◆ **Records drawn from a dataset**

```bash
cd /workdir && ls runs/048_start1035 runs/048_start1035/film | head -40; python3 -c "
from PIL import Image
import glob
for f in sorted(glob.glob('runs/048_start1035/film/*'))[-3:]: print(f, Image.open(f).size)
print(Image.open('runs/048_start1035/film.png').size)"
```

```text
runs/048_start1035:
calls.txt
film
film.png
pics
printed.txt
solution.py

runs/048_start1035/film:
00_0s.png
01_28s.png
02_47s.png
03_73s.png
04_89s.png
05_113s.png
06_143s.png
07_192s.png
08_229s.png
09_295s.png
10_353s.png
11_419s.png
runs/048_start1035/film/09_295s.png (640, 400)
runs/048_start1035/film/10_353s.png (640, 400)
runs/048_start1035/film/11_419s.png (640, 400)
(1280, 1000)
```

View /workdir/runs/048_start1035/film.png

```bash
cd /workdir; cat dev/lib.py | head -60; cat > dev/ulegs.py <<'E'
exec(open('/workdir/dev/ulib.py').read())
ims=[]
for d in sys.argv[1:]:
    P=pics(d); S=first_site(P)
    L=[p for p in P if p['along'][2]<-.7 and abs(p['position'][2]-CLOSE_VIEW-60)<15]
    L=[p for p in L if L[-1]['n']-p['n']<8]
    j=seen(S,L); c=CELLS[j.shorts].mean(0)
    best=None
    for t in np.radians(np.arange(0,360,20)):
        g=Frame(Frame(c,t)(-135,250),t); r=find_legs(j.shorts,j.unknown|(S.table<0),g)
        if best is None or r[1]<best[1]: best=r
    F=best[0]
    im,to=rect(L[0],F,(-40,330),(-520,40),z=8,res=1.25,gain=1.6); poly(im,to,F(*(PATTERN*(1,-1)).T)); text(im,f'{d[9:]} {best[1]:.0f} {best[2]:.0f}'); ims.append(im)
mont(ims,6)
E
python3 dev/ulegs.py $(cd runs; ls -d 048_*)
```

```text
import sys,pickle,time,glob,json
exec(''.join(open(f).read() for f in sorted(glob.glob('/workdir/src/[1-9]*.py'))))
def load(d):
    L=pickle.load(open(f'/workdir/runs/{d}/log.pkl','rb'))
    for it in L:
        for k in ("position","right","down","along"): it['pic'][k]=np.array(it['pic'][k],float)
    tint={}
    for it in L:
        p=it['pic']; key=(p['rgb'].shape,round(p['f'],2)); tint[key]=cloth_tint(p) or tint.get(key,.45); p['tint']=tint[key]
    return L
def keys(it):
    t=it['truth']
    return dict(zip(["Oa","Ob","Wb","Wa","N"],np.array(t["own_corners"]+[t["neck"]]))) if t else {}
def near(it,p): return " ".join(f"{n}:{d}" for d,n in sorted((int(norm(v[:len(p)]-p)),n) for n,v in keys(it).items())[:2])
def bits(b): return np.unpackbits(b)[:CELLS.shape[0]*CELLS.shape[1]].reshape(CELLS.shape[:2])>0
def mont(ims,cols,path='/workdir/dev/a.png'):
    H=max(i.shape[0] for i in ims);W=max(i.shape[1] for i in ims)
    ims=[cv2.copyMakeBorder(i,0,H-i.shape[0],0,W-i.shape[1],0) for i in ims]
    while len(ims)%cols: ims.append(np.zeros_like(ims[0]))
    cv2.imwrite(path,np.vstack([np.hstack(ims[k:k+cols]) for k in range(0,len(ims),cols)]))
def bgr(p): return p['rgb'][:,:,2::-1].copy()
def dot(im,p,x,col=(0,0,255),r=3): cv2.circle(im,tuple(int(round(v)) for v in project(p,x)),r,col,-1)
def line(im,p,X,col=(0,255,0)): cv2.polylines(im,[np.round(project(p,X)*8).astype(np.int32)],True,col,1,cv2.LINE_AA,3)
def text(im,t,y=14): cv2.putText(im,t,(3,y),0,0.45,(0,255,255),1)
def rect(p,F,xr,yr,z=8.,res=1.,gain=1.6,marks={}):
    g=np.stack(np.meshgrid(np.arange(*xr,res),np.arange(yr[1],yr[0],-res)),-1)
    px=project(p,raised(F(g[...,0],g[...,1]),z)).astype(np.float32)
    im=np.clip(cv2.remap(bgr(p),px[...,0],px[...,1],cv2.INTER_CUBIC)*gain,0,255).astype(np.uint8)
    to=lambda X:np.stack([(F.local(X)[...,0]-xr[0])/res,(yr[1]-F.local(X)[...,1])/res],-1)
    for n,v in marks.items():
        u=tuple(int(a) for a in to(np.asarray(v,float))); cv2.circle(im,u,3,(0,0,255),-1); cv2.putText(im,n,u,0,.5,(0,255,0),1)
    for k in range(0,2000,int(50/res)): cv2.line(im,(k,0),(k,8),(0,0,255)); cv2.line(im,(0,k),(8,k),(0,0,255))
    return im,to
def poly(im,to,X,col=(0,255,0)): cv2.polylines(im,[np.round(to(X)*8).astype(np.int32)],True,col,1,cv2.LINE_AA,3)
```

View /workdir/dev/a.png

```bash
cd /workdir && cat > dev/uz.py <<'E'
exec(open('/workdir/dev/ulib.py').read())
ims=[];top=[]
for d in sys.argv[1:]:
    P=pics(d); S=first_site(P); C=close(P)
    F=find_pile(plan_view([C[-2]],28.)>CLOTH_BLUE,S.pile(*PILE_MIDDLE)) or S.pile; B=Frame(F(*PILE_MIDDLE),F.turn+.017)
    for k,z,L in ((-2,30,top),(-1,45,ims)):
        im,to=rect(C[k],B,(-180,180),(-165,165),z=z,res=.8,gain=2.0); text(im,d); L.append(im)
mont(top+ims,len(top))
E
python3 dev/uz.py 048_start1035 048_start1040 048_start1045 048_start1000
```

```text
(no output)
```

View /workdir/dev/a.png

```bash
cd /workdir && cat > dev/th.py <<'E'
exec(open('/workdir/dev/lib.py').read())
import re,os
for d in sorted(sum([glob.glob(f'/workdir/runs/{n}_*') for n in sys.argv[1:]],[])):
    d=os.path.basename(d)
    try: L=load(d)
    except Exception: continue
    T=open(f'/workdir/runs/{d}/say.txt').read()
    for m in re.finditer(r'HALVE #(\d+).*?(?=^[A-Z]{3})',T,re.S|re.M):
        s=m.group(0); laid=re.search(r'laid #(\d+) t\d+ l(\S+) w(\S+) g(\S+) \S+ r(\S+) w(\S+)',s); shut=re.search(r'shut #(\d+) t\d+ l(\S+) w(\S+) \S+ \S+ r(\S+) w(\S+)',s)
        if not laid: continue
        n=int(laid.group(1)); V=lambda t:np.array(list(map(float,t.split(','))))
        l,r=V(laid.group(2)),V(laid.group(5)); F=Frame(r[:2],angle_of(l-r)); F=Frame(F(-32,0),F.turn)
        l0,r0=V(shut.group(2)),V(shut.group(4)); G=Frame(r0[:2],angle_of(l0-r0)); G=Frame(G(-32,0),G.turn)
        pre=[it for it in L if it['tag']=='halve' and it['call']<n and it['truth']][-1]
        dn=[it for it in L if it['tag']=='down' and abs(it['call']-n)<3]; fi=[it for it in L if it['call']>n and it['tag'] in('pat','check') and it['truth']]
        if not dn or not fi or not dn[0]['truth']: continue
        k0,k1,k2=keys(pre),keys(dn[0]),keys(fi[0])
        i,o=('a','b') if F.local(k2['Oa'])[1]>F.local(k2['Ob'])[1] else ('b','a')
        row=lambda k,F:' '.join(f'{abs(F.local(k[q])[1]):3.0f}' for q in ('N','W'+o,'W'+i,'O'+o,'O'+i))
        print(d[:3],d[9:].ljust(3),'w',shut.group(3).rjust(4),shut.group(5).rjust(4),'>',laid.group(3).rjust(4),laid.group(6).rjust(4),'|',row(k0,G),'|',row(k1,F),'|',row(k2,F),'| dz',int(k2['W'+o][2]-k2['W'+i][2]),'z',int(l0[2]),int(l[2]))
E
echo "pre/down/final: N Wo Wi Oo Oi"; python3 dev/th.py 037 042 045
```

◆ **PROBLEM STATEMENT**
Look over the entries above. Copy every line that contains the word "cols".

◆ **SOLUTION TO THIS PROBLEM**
def mont(ims,cols,path='/workdir/dev/a.png'):
    while len(ims)%cols: ims.append(np.zeros_like(ims[0]))
    cv2.imwrite(path,np.vstack([np.hstack(ims[k:k+cols]) for k in range(0,len(ims),cols)]))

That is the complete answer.